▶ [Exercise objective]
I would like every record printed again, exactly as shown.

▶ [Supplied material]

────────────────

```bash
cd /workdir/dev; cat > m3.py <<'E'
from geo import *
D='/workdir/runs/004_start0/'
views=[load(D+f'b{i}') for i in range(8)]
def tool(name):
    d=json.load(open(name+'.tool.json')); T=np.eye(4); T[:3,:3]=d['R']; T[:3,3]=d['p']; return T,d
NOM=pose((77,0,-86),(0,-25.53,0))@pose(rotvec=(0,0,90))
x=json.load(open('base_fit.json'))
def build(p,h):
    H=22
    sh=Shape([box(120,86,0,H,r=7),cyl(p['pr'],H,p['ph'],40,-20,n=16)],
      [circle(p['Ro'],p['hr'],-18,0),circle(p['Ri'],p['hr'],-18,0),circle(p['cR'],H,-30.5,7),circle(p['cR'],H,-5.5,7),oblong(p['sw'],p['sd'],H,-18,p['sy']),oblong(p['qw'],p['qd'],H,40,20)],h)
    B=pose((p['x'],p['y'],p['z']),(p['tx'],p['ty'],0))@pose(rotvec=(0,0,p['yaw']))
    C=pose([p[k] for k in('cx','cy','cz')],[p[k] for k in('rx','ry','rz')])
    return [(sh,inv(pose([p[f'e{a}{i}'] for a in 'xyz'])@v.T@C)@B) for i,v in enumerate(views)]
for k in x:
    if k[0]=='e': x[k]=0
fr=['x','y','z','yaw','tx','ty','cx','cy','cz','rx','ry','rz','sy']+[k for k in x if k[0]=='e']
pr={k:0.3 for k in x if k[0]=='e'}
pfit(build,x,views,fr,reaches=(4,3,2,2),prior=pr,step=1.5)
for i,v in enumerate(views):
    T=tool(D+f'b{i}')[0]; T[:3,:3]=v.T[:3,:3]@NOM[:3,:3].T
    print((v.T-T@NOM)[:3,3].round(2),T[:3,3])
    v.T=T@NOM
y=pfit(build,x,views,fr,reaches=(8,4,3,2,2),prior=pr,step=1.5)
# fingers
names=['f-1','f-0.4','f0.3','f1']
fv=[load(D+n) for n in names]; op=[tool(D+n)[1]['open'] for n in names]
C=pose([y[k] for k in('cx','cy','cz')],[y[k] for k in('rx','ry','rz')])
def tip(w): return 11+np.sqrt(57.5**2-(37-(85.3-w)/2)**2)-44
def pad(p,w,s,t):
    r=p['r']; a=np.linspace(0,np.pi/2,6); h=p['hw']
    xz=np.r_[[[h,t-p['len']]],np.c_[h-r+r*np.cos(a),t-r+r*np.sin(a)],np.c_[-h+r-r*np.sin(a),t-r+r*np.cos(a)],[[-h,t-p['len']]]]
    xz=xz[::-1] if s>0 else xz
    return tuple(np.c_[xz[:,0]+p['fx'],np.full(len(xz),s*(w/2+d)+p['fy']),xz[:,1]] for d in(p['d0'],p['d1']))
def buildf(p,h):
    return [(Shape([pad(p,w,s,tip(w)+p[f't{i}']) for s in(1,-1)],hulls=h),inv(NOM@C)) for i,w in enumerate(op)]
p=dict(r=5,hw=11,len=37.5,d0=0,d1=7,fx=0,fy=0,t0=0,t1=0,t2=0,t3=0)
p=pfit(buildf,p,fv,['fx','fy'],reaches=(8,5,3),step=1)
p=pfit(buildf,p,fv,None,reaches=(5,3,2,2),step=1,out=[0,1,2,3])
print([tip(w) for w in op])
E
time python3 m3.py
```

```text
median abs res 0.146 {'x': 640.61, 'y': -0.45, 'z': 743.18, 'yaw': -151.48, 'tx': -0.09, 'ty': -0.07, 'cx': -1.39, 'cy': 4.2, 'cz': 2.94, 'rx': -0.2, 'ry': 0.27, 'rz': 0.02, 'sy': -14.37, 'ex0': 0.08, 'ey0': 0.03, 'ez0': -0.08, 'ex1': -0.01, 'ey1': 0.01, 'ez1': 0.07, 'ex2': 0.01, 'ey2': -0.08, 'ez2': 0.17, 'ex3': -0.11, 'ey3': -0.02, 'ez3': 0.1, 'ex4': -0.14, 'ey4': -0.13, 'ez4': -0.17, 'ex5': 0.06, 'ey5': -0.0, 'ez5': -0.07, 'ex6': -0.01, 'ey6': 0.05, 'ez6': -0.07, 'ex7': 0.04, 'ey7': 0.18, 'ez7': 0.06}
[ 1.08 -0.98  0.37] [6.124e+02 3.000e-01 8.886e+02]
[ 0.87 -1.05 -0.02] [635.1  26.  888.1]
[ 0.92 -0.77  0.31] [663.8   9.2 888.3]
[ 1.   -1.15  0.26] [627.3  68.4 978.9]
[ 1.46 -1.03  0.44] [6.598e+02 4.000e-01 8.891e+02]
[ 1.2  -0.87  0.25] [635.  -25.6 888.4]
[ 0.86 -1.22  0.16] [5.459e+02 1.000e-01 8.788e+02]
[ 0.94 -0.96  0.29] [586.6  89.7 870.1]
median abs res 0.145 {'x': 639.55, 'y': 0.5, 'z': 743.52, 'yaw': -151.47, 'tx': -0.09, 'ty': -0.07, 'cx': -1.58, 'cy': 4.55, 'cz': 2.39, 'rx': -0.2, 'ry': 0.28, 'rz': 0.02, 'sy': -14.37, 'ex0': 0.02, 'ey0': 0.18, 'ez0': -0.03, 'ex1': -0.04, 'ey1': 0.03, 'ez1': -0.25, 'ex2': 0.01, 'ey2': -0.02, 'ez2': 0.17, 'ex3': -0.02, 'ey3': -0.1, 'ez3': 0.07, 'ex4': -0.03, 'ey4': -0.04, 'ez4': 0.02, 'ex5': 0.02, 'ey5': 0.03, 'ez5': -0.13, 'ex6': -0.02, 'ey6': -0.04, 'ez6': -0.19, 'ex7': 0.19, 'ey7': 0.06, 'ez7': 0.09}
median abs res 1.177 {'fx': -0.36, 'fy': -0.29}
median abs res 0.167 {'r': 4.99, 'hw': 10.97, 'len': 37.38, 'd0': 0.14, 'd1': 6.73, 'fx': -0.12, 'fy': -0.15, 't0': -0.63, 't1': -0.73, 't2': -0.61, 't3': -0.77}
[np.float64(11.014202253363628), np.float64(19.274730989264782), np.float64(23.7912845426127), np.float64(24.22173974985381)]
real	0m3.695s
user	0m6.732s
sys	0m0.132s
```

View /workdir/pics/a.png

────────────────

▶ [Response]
```bash
cd /workdir/dev; cat > m3.py <<'E'
from geo import *
D='/workdir/runs/004_start0/'
views=[load(D+f'b{i}') for i in range(8)]
def tool(name):
    d=json.load(open(name+'.tool.json')); T=np.eye(4); T[:3,:3]=d['R']; T[:3,3]=d['p']; return T,d
NOM=pose((77,0,-86),(0,-25.53,0))@pose(rotvec=(0,0,90))
x=json.load(open('base_fit.json'))
def build(p,h):
    H=22
    sh=Shape([box(120,86,0,H,r=7),cyl(p['pr'],H,p['ph'],40,-20,n=16)],
      [circle(p['Ro'],p['hr'],-18,0),circle(p['Ri'],p['hr'],-18,0),circle(p['cR'],H,-30.5,7),circle(p['cR'],H,-5.5,7),oblong(p['sw'],p['sd'],H,-18,p['sy']),oblong(p['qw'],p['qd'],H,40,20)],h)
    B=pose((p['x'],p['y'],p['z']),(p['tx'],p['ty'],0))@pose(rotvec=(0,0,p['yaw']))
    C=pose([p[k] for k in('cx','cy','cz')],[p[k] for k in('rx','ry','rz')])
    return [(sh,inv(pose([p[f'e{a}{i}'] for a in 'xyz'])@v.T@C)@B) for i,v in enumerate(views)]
for k in x:
    if k[0]=='e': x[k]=0
fr=['x','y','z','yaw','tx','ty','cx','cy','cz','rx','ry','rz','sy']+[k for k in x if k[0]=='e']
pr={k:0.3 for k in x if k[0]=='e'}
pfit(build,x,views,fr,reaches=(4,3,2,2),prior=pr,step=1.5)
for i,v in enumerate(views):
    T=tool(D+f'b{i}')[0]; T[:3,:3]=v.T[:3,:3]@NOM[:3,:3].T
    print((v.T-T@NOM)[:3,3].round(2),T[:3,3])
    v.T=T@NOM
y=pfit(build,x,views,fr,reaches=(8,4,3,2,2),prior=pr,step=1.5)
# fingers
names=['f-1','f-0.4','f0.3','f1']
fv=[load(D+n) for n in names]; op=[tool(D+n)[1]['open'] for n in names]
C=pose([y[k] for k in('cx','cy','cz')],[y[k] for k in('rx','ry','rz')])
def tip(w): return 11+np.sqrt(57.5**2-(37-(85.3-w)/2)**2)-44
def pad(p,w,s,t):
    r=p['r']; a=np.linspace(0,np.pi/2,6); h=p['hw']
    xz=np.r_[[[h,t-p['len']]],np.c_[h-r+r*np.cos(a),t-r+r*np.sin(a)],np.c_[-h+r-r*np.sin(a),t-r+r*np.cos(a)],[[-h,t-p['len']]]]
    xz=xz[::-1] if s>0 else xz
    return tuple(np.c_[xz[:,0]+p['fx'],np.full(len(xz),s*(w/2+d)+p['fy']),xz[:,1]] for d in(p['d0'],p['d1']))
def buildf(p,h):
    return [(Shape([pad(p,w,s,tip(w)+p[f't{i}']) for s in(1,-1)],hulls=h),inv(NOM@C)) for i,w in enumerate(op)]
p=dict(r=5,hw=11,len=37.5,d0=0,d1=7,fx=0,fy=0,t0=0,t1=0,t2=0,t3=0)
p=pfit(buildf,p,fv,['fx','fy'],reaches=(8,5,3),step=1)
p=pfit(buildf,p,fv,None,reaches=(5,3,2,2),step=1,out=[0,1,2,3])
print([tip(w) for w in op])
E
time python3 m3.py
```

```text
median abs res 0.146 {'x': 640.61, 'y': -0.45, 'z': 743.18, 'yaw': -151.48, 'tx': -0.09, 'ty': -0.07, 'cx': -1.39, 'cy': 4.2, 'cz': 2.94, 'rx': -0.2, 'ry': 0.27, 'rz': 0.02, 'sy': -14.37, 'ex0': 0.08, 'ey0': 0.03, 'ez0': -0.08, 'ex1': -0.01, 'ey1': 0.01, 'ez1': 0.07, 'ex2': 0.01, 'ey2': -0.08, 'ez2': 0.17, 'ex3': -0.11, 'ey3': -0.02, 'ez3': 0.1, 'ex4': -0.14, 'ey4': -0.13, 'ez4': -0.17, 'ex5': 0.06, 'ey5': -0.0, 'ez5': -0.07, 'ex6': -0.01, 'ey6': 0.05, 'ez6': -0.07, 'ex7': 0.04, 'ey7': 0.18, 'ez7': 0.06}
[ 1.08 -0.98  0.37] [6.124e+02 3.000e-01 8.886e+02]
[ 0.87 -1.05 -0.02] [635.1  26.  888.1]
[ 0.92 -0.77  0.31] [663.8   9.2 888.3]
[ 1.   -1.15  0.26] [627.3  68.4 978.9]
[ 1.46 -1.03  0.44] [6.598e+02 4.000e-01 8.891e+02]
[ 1.2  -0.87  0.25] [635.  -25.6 888.4]
[ 0.86 -1.22  0.16] [5.459e+02 1.000e-01 8.788e+02]
[ 0.94 -0.96  0.29] [586.6  89.7 870.1]
median abs res 0.145 {'x': 639.55, 'y': 0.5, 'z': 743.52, 'yaw': -151.47, 'tx': -0.09, 'ty': -0.07, 'cx': -1.58, 'cy': 4.55, 'cz': 2.39, 'rx': -0.2, 'ry': 0.28, 'rz': 0.02, 'sy': -14.37, 'ex0': 0.02, 'ey0': 0.18, 'ez0': -0.03, 'ex1': -0.04, 'ey1': 0.03, 'ez1': -0.25, 'ex2': 0.01, 'ey2': -0.02, 'ez2': 0.17, 'ex3': -0.02, 'ey3': -0.1, 'ez3': 0.07, 'ex4': -0.03, 'ey4': -0.04, 'ez4': 0.02, 'ex5': 0.02, 'ey5': 0.03, 'ez5': -0.13, 'ex6': -0.02, 'ey6': -0.04, 'ez6': -0.19, 'ex7': 0.19, 'ey7': 0.06, 'ez7': 0.09}
median abs res 1.177 {'fx': -0.36, 'fy': -0.29}
median abs res 0.167 {'r': 4.99, 'hw': 10.97, 'len': 37.38, 'd0': 0.14, 'd1': 6.73, 'fx': -0.12, 'fy': -0.15, 't0': -0.63, 't1': -0.73, 't2': -0.61, 't3': -0.77}
[np.float64(11.014202253363628), np.float64(19.274730989264782), np.float64(23.7912845426127), np.float64(24.22173974985381)]
real	0m3.695s
user	0m6.732s
sys	0m0.132s
```

View /workdir/pics/a.png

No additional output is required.